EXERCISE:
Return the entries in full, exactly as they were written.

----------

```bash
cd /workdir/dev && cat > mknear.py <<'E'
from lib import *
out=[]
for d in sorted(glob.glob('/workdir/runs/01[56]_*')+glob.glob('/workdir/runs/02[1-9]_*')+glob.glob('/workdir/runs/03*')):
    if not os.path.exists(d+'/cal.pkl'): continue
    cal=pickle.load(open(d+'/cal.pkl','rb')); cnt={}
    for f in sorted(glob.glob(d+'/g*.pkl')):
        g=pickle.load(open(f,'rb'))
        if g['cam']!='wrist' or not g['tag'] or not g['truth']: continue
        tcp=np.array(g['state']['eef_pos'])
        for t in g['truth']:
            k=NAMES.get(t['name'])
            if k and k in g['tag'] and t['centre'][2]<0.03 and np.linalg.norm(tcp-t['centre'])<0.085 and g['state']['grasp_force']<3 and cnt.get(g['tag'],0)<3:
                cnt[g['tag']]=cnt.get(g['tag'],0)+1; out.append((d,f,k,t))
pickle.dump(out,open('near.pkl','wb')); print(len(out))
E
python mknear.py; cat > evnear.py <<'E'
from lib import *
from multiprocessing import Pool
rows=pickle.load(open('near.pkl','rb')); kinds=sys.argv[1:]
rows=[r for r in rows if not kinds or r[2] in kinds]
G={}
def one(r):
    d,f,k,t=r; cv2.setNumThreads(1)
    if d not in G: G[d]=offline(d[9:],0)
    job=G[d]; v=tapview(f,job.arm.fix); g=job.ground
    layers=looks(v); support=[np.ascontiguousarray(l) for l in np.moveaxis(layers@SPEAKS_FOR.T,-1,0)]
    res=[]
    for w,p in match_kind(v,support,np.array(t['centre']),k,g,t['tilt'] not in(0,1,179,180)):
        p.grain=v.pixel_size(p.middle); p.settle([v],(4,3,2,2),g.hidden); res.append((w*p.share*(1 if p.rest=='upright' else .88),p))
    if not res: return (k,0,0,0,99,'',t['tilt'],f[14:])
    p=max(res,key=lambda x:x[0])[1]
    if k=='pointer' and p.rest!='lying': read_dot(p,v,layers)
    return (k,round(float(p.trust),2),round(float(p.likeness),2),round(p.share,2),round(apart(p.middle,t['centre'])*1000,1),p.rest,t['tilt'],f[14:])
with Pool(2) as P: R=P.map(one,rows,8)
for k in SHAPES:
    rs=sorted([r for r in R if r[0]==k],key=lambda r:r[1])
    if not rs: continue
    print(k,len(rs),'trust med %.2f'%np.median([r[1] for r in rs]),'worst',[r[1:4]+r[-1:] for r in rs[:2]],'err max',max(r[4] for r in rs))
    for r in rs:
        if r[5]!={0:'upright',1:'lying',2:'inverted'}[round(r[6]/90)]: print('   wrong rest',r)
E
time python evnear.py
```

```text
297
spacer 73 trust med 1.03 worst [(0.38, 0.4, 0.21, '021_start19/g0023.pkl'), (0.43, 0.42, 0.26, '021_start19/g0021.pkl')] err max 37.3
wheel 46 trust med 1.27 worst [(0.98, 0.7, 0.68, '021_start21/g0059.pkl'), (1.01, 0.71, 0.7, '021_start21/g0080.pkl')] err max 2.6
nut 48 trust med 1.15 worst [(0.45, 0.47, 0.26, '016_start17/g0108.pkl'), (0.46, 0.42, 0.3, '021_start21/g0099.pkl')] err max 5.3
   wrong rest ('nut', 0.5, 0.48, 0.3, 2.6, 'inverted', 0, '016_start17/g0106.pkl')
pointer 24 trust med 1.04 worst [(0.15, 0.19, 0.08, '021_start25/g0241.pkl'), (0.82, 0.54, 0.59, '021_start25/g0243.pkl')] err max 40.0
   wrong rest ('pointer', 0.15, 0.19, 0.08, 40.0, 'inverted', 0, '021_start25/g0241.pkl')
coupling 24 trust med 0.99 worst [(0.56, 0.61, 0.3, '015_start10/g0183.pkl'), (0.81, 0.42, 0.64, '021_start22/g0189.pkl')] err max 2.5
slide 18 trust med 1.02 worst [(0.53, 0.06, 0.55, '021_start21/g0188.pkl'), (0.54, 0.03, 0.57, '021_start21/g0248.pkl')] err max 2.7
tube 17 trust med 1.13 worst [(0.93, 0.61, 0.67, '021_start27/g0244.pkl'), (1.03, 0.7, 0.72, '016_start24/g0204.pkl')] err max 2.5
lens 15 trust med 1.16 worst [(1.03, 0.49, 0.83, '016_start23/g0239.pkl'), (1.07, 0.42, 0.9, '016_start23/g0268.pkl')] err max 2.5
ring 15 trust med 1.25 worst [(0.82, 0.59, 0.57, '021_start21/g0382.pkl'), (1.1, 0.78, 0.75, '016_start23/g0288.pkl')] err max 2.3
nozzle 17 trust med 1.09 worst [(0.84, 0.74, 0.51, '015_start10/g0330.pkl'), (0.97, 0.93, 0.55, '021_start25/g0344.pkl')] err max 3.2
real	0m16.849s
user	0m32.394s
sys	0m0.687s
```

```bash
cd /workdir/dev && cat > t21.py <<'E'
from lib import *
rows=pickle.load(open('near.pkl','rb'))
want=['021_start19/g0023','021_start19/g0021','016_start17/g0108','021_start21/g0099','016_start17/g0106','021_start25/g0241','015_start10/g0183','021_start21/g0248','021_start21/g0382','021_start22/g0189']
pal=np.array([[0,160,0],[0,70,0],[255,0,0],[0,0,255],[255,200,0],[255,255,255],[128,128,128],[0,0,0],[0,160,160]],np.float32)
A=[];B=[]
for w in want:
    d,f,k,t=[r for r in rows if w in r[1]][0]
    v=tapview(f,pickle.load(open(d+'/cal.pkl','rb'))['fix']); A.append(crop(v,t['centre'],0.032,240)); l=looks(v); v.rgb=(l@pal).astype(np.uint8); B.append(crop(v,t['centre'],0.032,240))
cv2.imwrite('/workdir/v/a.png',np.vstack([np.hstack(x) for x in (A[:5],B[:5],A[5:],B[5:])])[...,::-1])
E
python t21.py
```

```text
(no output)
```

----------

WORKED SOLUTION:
```bash
cd /workdir/dev && cat > mknear.py <<'E'
from lib import *
out=[]
for d in sorted(glob.glob('/workdir/runs/01[56]_*')+glob.glob('/workdir/runs/02[1-9]_*')+glob.glob('/workdir/runs/03*')):
    if not os.path.exists(d+'/cal.pkl'): continue
    cal=pickle.load(open(d+'/cal.pkl','rb')); cnt={}
    for f in sorted(glob.glob(d+'/g*.pkl')):
        g=pickle.load(open(f,'rb'))
        if g['cam']!='wrist' or not g['tag'] or not g['truth']: continue
        tcp=np.array(g['state']['eef_pos'])
        for t in g['truth']:
            k=NAMES.get(t['name'])
            if k and k in g['tag'] and t['centre'][2]<0.03 and np.linalg.norm(tcp-t['centre'])<0.085 and g['state']['grasp_force']<3 and cnt.get(g['tag'],0)<3:
                cnt[g['tag']]=cnt.get(g['tag'],0)+1; out.append((d,f,k,t))
pickle.dump(out,open('near.pkl','wb')); print(len(out))
E
python mknear.py; cat > evnear.py <<'E'
from lib import *
from multiprocessing import Pool
rows=pickle.load(open('near.pkl','rb')); kinds=sys.argv[1:]
rows=[r for r in rows if not kinds or r[2] in kinds]
G={}
def one(r):
    d,f,k,t=r; cv2.setNumThreads(1)
    if d not in G: G[d]=offline(d[9:],0)
    job=G[d]; v=tapview(f,job.arm.fix); g=job.ground
    layers=looks(v); support=[np.ascontiguousarray(l) for l in np.moveaxis(layers@SPEAKS_FOR.T,-1,0)]
    res=[]
    for w,p in match_kind(v,support,np.array(t['centre']),k,g,t['tilt'] not in(0,1,179,180)):
        p.grain=v.pixel_size(p.middle); p.settle([v],(4,3,2,2),g.hidden); res.append((w*p.share*(1 if p.rest=='upright' else .88),p))
    if not res: return (k,0,0,0,99,'',t['tilt'],f[14:])
    p=max(res,key=lambda x:x[0])[1]
    if k=='pointer' and p.rest!='lying': read_dot(p,v,layers)
    return (k,round(float(p.trust),2),round(float(p.likeness),2),round(p.share,2),round(apart(p.middle,t['centre'])*1000,1),p.rest,t['tilt'],f[14:])
with Pool(2) as P: R=P.map(one,rows,8)
for k in SHAPES:
    rs=sorted([r for r in R if r[0]==k],key=lambda r:r[1])
    if not rs: continue
    print(k,len(rs),'trust med %.2f'%np.median([r[1] for r in rs]),'worst',[r[1:4]+r[-1:] for r in rs[:2]],'err max',max(r[4] for r in rs))
    for r in rs:
        if r[5]!={0:'upright',1:'lying',2:'inverted'}[round(r[6]/90)]: print('   wrong rest',r)
E
time python evnear.py
```

```text
297
spacer 73 trust med 1.03 worst [(0.38, 0.4, 0.21, '021_start19/g0023.pkl'), (0.43, 0.42, 0.26, '021_start19/g0021.pkl')] err max 37.3
wheel 46 trust med 1.27 worst [(0.98, 0.7, 0.68, '021_start21/g0059.pkl'), (1.01, 0.71, 0.7, '021_start21/g0080.pkl')] err max 2.6
nut 48 trust med 1.15 worst [(0.45, 0.47, 0.26, '016_start17/g0108.pkl'), (0.46, 0.42, 0.3, '021_start21/g0099.pkl')] err max 5.3
   wrong rest ('nut', 0.5, 0.48, 0.3, 2.6, 'inverted', 0, '016_start17/g0106.pkl')
pointer 24 trust med 1.04 worst [(0.15, 0.19, 0.08, '021_start25/g0241.pkl'), (0.82, 0.54, 0.59, '021_start25/g0243.pkl')] err max 40.0
   wrong rest ('pointer', 0.15, 0.19, 0.08, 40.0, 'inverted', 0, '021_start25/g0241.pkl')
coupling 24 trust med 0.99 worst [(0.56, 0.61, 0.3, '015_start10/g0183.pkl'), (0.81, 0.42, 0.64, '021_start22/g0189.pkl')] err max 2.5
slide 18 trust med 1.02 worst [(0.53, 0.06, 0.55, '021_start21/g0188.pkl'), (0.54, 0.03, 0.57, '021_start21/g0248.pkl')] err max 2.7
tube 17 trust med 1.13 worst [(0.93, 0.61, 0.67, '021_start27/g0244.pkl'), (1.03, 0.7, 0.72, '016_start24/g0204.pkl')] err max 2.5
lens 15 trust med 1.16 worst [(1.03, 0.49, 0.83, '016_start23/g0239.pkl'), (1.07, 0.42, 0.9, '016_start23/g0268.pkl')] err max 2.5
ring 15 trust med 1.25 worst [(0.82, 0.59, 0.57, '021_start21/g0382.pkl'), (1.1, 0.78, 0.75, '016_start23/g0288.pkl')] err max 2.3
nozzle 17 trust med 1.09 worst [(0.84, 0.74, 0.51, '015_start10/g0330.pkl'), (0.97, 0.93, 0.55, '021_start25/g0344.pkl')] err max 3.2
real	0m16.849s
user	0m32.394s
sys	0m0.687s
```

```bash
cd /workdir/dev && cat > t21.py <<'E'
from lib import *
rows=pickle.load(open('near.pkl','rb'))
want=['021_start19/g0023','021_start19/g0021','016_start17/g0108','021_start21/g0099','016_start17/g0106','021_start25/g0241','015_start10/g0183','021_start21/g0248','021_start21/g0382','021_start22/g0189']
pal=np.array([[0,160,0],[0,70,0],[255,0,0],[0,0,255],[255,200,0],[255,255,255],[128,128,128],[0,0,0],[0,160,160]],np.float32)
A=[];B=[]
for w in want:
    d,f,k,t=[r for r in rows if w in r[1]][0]
    v=tapview(f,pickle.load(open(d+'/cal.pkl','rb'))['fix']); A.append(crop(v,t['centre'],0.032,240)); l=looks(v); v.rgb=(l@pal).astype(np.uint8); B.append(crop(v,t['centre'],0.032,240))
cv2.imwrite('/workdir/v/a.png',np.vstack([np.hstack(x) for x in (A[:5],B[:5],A[5:],B[5:])])[...,::-1])
E
python t21.py
```

```text
(no output)
```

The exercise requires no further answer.